Below are some reasons that people I know are holding gold’s little brother, silver.
Link: Invest in Silver Over Gold – Seeking Alpha
As we get closer to the day inflation kicks into full force, it is worth noting some common gold:silver ratios. History has more or less showed us that the historical ratio has averaged between 20:1 – 25:1 (depending on the measured time horizon). I personally like to break it down using different ratios for periods of low to moderate inflation and high and double digit rates of inflation. As a rule of thumb for times of low to moderate rates of inflation (below 5 or 6%), I use a ratio between 45:1- 55:1. During times of high to double digit inflation (late 70′s style) I revert back to the historical ratios between 15:1-30:1. Given the current low level of “headline inflation” (which is nonsense anyway), which has to inevitably rise over the coming decade, silver is very attractive on the gold:silver ratio, currently at 64.36. Though inflation is said to be “very low” (according to the governments convoluted measure), my expectation for it rise sharply over the coming years, makes silver an absolute bargain.
Take a conservative estimate of the future gold price when inflation is in full force, say $1300/oz, silver using a ratio between 25:1 to 40:1, would give you a price somewhere between $32.5 and $52.5. It need not even be take that far to see the price appreciation potential. Assume the price of gold remains at $1060/oz throughout the time when inflation plagues consumer prices, silver should still be between $26.5-$42, which is a substantial rise on a percentage basis.
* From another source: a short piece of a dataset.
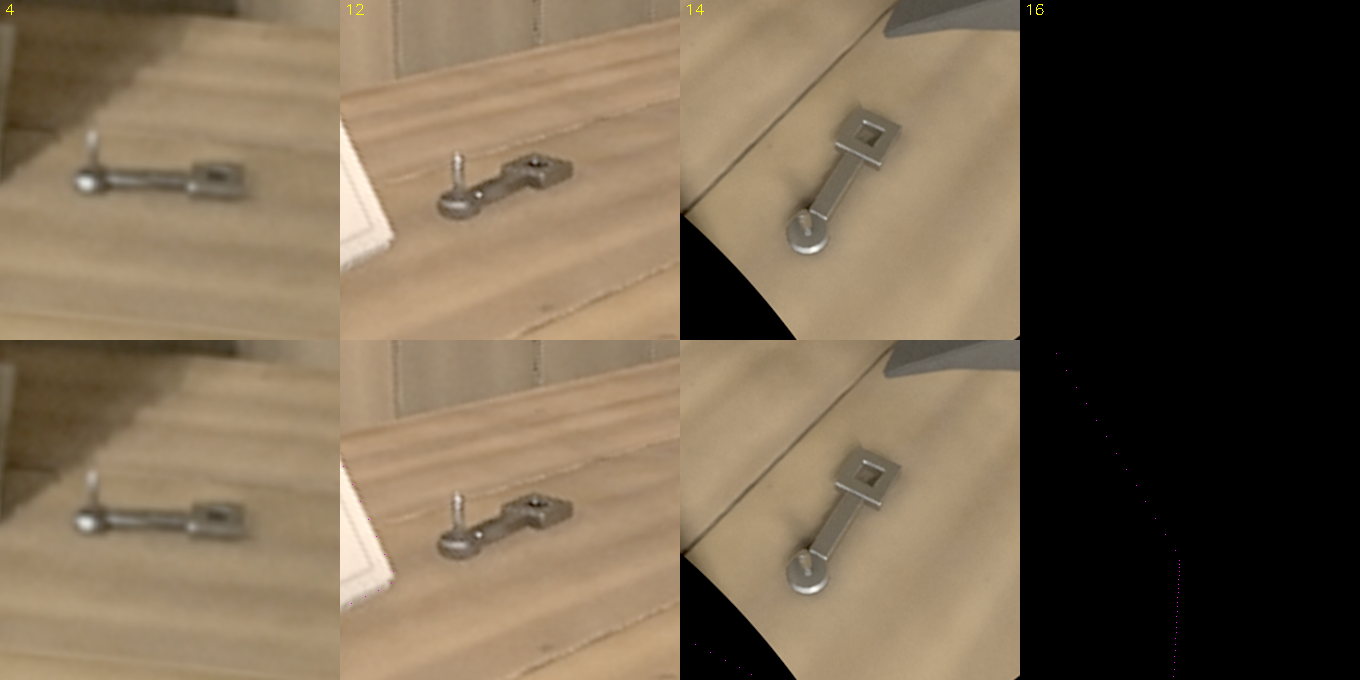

The Supply-Demand dynamics favor silver by a mile for one simple reason but important reason, discussed in detail in my previous article Silver Unmasked. The past decade of research has uncovered the vast array of applications from medical to technological uses, many of which will become the “gold standard” in various fields. The article briefly discussed the lack of reserves near the earth’s surface and the implications to future price of this metal. So in other words, while gold may be the ideal inflationary hedge, silver is a close second but also has a long term catalyst (increasing industrial uses) to make silver a likely outperformer. Gold lacks industrial demand almost altogether, and is often recycled. Silver has and will have increasing industrial uses from such products as the silver-oxide battery, which will take substantial market share from the much inferior batteries “lithium Ion” currently used.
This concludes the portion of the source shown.